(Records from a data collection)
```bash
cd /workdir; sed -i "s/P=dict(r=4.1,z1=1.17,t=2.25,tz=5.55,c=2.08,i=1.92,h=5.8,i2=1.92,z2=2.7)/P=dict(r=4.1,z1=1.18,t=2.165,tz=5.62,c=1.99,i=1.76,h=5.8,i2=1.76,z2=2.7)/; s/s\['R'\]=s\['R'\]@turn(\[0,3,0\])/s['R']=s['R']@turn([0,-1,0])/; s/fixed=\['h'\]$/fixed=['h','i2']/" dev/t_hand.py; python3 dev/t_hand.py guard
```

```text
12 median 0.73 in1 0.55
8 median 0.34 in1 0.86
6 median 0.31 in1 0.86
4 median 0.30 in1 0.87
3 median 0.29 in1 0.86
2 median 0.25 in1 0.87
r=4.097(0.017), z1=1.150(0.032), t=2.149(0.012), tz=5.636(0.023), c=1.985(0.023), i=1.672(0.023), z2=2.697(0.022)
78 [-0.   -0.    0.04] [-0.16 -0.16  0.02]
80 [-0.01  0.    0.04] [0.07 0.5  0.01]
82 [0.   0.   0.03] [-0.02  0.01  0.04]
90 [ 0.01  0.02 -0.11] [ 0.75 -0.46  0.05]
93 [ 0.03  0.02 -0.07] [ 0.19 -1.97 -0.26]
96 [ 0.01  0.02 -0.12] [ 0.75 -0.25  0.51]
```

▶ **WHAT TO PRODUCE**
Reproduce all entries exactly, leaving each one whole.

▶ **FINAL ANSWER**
```bash
cd /workdir; sed -i "s/P=dict(r=4.1,z1=1.17,t=2.25,tz=5.55,c=2.08,i=1.92,h=5.8,i2=1.92,z2=2.7)/P=dict(r=4.1,z1=1.18,t=2.165,tz=5.62,c=1.99,i=1.76,h=5.8,i2=1.76,z2=2.7)/; s/s\['R'\]=s\['R'\]@turn(\[0,3,0\])/s['R']=s['R']@turn([0,-1,0])/; s/fixed=\['h'\]$/fixed=['h','i2']/" dev/t_hand.py; python3 dev/t_hand.py guard
```

```text
12 median 0.73 in1 0.55
8 median 0.34 in1 0.86
6 median 0.31 in1 0.86
4 median 0.30 in1 0.87
3 median 0.29 in1 0.86
2 median 0.25 in1 0.87
r=4.097(0.017), z1=1.150(0.032), t=2.149(0.012), tz=5.636(0.023), c=1.985(0.023), i=1.672(0.023), z2=2.697(0.022)
78 [-0.   -0.    0.04] [-0.16 -0.16  0.02]
80 [-0.01  0.    0.04] [0.07 0.5  0.01]
82 [0.   0.   0.03] [-0.02  0.01  0.04]
90 [ 0.01  0.02 -0.11] [ 0.75 -0.46  0.05]
93 [ 0.03  0.02 -0.07] [ 0.19 -1.97 -0.26]
96 [ 0.01  0.02 -0.12] [ 0.75 -0.25  0.51]
```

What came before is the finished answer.